If you’re looking for a job, chances are your CV is one of your most-read documents. Becky’s realised she’s neglected hers for too long…
Recently I had (and blogged about) an appointment with a local careers service, set to help me on my merry way to work when I’m ready, and a mandatory part of my benefits. For what it’s worth I think these services are BRILLIANT, especially for employment-illiterate people such as myself. A class on job interviews? Yes please! Unemployment may show no signs of slowing, particularly for us spring chickens, but someone SOMEWHERE is trying to help, which is nice.
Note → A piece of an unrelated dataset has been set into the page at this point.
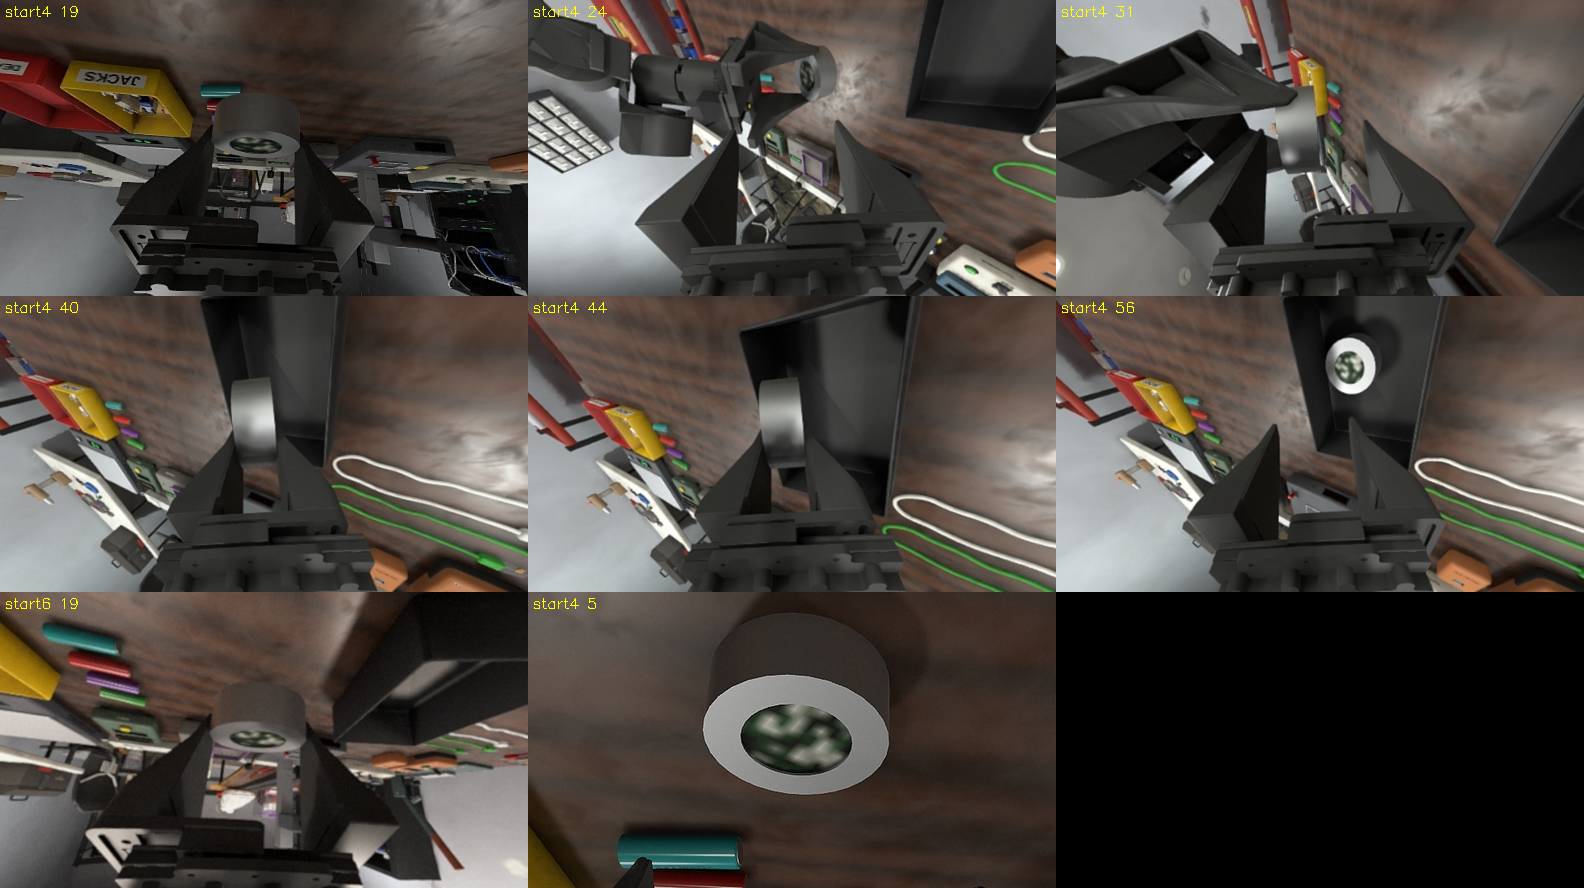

At the end of my last appointment I was asked to bring in, amongst other things, a copy of my CV. This should be easy but no, no it’s not. My beloved desktop has recently passed away, two weeks shy of its eleventh birthday, and no amount of scouring my external hard drives will produce a coherent, relevant CV dated after 2010, because it would appear I place far more importance on backing up iTunes over potential employment.
So I thought I should start again, redo the whole thing. I set an afternoon aside to rifle through my drawers looking for GCSE and A-level certificates, a quick Google to find a layout I liked that wasn’t too informal, it was going to be SUCH a productive afternoon. Except it wasn’t. Because I had no idea where to start and I still don’t.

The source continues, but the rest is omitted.